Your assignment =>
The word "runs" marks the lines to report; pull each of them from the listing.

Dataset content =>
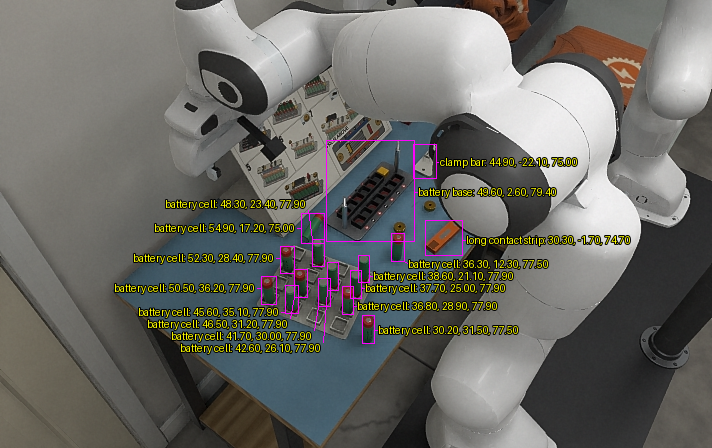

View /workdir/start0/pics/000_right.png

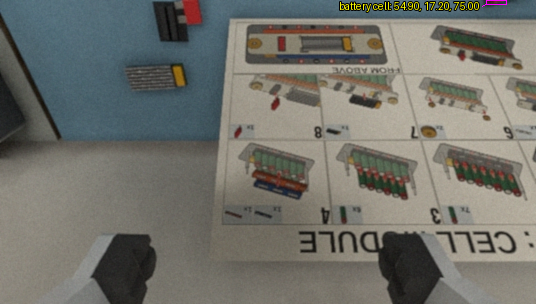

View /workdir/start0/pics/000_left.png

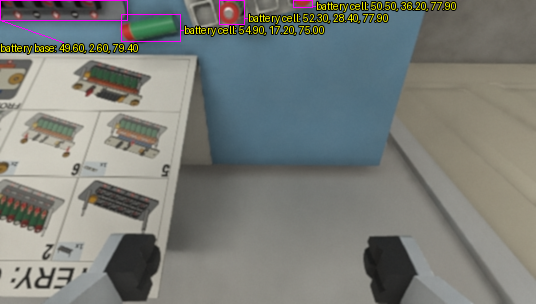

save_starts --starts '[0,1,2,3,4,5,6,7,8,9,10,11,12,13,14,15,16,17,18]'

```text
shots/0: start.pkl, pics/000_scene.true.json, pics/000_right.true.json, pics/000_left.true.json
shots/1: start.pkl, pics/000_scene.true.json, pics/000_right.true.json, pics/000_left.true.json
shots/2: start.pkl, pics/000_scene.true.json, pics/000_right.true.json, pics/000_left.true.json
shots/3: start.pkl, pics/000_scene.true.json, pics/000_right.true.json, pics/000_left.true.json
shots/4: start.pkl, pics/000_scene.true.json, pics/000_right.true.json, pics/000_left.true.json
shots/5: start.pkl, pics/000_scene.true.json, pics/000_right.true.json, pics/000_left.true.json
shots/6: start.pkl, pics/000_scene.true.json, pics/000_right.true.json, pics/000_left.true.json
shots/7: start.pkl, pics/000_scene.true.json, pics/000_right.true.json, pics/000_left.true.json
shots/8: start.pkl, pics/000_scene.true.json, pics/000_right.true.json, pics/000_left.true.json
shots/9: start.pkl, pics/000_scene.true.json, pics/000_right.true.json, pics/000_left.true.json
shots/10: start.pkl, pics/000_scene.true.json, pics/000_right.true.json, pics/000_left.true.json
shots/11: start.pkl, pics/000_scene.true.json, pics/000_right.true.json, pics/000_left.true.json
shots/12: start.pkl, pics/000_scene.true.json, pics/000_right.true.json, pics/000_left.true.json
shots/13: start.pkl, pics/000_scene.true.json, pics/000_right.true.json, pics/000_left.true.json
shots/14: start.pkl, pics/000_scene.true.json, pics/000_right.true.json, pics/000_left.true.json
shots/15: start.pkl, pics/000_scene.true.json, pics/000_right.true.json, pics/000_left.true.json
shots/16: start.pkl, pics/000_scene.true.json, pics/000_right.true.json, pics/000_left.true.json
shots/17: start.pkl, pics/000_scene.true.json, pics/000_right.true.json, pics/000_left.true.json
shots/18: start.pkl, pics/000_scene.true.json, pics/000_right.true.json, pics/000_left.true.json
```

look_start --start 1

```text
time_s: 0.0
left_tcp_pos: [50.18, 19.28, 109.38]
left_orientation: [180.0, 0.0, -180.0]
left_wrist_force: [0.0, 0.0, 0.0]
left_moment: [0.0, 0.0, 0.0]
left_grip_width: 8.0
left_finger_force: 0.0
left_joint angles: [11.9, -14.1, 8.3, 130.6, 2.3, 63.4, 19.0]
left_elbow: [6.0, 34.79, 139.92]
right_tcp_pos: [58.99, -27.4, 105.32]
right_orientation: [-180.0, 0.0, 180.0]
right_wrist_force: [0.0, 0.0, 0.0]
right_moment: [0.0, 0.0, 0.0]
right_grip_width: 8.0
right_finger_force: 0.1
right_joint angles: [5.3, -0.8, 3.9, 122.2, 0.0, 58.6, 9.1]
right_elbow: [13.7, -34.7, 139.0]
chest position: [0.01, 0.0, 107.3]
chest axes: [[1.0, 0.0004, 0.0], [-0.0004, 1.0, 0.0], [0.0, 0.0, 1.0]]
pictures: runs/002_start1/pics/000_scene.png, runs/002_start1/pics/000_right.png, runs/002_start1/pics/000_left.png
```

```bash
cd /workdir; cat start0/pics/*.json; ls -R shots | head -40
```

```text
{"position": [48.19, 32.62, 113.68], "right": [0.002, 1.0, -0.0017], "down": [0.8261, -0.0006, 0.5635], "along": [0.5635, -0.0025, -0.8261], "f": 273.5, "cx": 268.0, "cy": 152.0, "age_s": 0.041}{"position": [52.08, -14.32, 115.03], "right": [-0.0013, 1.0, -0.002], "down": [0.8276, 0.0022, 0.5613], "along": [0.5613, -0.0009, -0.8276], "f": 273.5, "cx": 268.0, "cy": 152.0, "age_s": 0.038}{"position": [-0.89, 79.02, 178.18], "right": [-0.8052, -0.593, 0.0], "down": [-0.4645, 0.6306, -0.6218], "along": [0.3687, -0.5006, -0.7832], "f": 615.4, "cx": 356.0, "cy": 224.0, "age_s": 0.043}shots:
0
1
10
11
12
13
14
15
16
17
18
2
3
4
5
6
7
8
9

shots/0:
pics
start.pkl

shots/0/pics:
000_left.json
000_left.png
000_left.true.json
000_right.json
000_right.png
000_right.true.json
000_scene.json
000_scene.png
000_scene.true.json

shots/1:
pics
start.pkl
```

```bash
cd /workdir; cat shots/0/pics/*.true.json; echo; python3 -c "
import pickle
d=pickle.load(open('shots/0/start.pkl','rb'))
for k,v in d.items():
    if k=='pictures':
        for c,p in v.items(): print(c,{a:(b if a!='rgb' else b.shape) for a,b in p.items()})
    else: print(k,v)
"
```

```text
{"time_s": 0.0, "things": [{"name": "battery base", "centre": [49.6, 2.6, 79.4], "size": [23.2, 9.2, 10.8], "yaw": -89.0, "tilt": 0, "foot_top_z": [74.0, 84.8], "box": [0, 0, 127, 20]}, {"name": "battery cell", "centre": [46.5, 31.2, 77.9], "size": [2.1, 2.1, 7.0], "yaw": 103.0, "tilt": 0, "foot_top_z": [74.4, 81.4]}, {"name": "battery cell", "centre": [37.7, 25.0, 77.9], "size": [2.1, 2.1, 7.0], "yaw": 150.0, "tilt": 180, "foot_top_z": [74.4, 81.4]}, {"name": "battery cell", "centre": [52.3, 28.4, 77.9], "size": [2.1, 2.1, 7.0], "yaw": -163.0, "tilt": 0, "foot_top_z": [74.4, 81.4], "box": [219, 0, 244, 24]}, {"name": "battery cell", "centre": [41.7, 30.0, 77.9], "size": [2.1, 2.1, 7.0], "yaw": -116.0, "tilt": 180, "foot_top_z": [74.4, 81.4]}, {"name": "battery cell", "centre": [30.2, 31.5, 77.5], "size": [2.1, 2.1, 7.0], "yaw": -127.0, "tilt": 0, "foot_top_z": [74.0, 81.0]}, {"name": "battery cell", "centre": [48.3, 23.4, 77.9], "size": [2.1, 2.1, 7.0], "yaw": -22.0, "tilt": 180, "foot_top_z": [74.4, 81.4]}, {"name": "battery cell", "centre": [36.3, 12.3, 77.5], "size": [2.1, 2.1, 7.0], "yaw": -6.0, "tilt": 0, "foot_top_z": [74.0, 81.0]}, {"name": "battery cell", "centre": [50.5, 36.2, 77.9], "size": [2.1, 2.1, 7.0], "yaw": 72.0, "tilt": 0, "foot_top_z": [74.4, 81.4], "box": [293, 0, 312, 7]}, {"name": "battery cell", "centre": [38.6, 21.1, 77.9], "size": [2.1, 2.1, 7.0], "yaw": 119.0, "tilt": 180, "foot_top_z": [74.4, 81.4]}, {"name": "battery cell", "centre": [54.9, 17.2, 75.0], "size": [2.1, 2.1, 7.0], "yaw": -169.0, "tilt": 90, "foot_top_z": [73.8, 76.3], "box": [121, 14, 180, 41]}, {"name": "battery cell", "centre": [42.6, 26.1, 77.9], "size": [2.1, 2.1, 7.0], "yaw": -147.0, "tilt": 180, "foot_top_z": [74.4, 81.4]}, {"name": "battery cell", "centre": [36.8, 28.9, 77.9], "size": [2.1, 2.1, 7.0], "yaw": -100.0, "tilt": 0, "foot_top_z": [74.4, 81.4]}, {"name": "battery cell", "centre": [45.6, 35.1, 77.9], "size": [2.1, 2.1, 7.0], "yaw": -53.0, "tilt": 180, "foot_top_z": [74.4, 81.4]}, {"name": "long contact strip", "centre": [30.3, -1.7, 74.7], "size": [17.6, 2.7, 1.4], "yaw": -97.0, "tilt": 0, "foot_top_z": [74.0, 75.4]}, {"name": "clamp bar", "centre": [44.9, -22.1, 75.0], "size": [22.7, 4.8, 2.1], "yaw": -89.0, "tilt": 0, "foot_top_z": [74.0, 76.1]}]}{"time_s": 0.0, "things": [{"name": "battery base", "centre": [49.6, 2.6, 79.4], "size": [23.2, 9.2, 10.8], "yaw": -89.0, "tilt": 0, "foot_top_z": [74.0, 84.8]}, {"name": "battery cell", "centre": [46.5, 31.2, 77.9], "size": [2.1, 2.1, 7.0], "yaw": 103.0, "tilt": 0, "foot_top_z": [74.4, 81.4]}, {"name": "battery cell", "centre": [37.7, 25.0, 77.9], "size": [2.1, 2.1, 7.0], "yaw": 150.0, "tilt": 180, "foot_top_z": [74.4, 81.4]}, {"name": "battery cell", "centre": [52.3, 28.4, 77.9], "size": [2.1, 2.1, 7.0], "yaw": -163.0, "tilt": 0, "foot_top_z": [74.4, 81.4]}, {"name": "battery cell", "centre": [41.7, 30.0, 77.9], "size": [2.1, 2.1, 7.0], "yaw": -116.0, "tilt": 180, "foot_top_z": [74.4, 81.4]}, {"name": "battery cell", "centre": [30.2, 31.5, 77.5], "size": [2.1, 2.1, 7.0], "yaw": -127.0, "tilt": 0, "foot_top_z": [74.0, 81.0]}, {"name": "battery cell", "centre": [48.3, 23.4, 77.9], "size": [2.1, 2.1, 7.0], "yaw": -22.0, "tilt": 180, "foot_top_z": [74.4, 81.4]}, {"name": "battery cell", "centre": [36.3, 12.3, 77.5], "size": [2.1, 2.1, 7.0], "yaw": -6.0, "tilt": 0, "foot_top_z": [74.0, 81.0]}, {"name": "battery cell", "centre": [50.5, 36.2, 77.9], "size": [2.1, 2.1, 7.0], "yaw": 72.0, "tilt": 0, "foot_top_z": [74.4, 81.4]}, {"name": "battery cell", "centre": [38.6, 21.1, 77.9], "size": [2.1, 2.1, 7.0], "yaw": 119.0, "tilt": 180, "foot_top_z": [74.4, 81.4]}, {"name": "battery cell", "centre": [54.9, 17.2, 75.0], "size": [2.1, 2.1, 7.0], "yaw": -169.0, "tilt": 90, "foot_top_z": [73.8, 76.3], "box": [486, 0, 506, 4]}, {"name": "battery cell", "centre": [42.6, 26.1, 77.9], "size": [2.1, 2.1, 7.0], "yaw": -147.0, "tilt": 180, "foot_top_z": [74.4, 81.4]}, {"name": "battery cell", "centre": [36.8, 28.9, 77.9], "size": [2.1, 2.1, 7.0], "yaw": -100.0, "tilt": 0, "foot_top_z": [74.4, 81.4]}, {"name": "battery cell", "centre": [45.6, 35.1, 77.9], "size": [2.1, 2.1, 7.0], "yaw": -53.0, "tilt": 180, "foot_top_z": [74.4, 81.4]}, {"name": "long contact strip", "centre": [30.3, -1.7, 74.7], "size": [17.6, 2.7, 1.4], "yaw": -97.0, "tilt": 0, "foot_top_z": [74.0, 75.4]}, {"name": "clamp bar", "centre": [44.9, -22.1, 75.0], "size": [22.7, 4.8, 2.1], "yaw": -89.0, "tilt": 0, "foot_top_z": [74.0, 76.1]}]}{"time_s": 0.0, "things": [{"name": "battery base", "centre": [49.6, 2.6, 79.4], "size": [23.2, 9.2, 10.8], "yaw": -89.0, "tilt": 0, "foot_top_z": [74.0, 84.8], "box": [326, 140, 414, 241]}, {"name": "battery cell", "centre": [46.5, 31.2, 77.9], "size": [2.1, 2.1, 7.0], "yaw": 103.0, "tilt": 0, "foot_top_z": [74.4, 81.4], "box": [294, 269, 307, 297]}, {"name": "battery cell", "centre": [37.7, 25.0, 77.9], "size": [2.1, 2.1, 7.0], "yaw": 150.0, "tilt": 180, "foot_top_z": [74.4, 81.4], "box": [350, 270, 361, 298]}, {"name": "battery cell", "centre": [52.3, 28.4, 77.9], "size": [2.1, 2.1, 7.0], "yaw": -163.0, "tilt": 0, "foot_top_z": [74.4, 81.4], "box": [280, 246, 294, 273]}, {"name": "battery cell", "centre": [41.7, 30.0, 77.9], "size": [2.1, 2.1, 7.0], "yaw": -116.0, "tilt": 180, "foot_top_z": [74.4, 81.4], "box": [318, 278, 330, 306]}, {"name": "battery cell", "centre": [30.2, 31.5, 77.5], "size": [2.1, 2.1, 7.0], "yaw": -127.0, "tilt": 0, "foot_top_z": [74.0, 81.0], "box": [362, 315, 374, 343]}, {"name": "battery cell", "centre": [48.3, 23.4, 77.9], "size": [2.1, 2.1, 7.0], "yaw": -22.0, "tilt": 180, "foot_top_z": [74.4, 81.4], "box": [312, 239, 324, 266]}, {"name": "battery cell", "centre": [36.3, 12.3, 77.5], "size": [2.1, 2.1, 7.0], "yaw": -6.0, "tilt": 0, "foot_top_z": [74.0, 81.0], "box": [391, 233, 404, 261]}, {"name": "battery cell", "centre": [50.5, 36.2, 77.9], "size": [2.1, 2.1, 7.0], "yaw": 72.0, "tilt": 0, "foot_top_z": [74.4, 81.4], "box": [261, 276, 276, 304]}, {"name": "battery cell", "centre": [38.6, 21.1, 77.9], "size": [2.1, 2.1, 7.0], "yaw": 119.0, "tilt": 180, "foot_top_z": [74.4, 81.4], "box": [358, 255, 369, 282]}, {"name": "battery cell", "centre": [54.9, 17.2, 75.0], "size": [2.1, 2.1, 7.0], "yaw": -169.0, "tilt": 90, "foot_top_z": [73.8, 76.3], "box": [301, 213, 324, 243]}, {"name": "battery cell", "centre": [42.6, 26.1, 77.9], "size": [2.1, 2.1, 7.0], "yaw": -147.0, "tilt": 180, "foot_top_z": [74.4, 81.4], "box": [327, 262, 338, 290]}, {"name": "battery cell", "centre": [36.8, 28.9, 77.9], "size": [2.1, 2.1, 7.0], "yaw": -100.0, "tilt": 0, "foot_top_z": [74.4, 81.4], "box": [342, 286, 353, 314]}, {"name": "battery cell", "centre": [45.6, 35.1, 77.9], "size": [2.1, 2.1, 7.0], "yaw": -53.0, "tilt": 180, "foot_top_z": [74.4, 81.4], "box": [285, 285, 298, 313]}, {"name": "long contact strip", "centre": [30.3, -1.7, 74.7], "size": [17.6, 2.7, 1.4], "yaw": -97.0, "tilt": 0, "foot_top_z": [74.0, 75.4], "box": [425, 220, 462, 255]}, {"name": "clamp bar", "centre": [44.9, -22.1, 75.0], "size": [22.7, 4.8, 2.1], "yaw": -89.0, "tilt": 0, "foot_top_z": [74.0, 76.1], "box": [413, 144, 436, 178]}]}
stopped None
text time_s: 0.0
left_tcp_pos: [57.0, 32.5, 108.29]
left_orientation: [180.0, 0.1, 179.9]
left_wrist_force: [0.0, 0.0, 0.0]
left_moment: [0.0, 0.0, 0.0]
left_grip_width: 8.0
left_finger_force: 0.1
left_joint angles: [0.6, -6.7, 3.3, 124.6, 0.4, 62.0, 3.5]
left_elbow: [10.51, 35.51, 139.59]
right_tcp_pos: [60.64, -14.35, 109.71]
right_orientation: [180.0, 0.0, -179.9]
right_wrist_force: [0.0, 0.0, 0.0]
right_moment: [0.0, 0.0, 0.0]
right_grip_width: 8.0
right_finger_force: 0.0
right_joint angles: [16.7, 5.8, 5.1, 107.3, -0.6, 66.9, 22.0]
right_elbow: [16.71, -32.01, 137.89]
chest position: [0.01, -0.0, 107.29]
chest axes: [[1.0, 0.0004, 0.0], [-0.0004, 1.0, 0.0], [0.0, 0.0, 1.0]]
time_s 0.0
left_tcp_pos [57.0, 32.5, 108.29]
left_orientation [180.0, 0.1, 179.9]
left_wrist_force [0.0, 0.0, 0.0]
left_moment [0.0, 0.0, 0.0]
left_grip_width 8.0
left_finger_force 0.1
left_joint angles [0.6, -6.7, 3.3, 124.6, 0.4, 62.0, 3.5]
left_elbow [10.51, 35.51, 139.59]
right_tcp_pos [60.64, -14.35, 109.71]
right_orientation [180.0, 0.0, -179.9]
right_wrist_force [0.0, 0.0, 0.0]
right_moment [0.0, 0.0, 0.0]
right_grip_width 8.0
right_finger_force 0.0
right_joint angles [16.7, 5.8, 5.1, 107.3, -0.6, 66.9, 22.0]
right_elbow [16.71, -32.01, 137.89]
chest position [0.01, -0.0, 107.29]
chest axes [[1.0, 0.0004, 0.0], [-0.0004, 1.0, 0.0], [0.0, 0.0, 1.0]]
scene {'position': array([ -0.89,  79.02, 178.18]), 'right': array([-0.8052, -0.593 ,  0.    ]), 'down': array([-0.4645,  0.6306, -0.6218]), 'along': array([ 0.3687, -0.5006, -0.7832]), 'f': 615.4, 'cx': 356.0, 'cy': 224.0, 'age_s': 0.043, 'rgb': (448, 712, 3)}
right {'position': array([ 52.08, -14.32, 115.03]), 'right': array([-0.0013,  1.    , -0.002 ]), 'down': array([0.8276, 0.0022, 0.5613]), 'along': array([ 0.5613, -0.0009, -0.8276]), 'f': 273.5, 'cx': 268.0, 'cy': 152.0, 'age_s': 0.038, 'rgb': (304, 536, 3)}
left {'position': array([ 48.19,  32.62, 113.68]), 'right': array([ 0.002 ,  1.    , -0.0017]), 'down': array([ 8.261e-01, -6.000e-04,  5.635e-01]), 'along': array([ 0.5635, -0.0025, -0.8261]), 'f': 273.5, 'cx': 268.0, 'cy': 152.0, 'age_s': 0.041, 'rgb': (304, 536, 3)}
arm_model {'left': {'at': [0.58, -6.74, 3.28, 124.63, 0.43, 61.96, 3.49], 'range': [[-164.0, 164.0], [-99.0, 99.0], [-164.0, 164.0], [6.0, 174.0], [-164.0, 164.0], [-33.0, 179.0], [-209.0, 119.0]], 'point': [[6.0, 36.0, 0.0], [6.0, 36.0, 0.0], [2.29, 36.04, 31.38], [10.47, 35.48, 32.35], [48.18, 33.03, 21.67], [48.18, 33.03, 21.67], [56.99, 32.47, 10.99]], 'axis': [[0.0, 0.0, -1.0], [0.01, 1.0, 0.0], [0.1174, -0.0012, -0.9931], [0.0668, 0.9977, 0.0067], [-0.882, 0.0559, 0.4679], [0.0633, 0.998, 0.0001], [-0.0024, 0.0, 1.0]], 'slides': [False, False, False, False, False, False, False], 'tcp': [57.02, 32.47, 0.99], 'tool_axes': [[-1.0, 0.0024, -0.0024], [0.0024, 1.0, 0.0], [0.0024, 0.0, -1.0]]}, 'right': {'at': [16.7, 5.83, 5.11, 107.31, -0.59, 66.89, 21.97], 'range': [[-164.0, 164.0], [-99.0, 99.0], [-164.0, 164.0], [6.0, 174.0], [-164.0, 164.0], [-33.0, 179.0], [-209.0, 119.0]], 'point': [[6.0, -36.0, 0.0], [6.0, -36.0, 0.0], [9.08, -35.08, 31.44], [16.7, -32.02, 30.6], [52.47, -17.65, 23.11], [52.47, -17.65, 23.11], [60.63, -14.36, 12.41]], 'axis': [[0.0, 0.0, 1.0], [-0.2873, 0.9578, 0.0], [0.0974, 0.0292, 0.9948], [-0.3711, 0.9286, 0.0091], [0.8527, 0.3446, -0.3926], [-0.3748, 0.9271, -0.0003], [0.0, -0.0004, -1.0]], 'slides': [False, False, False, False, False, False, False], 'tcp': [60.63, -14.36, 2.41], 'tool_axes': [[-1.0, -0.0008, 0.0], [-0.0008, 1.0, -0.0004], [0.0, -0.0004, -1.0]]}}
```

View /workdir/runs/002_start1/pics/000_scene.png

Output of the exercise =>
pictures: runs/002_start1/pics/000_scene.png, runs/002_start1/pics/000_right.png, runs/002_start1/pics/000_left.png
View /workdir/runs/002_start1/pics/000_scene.png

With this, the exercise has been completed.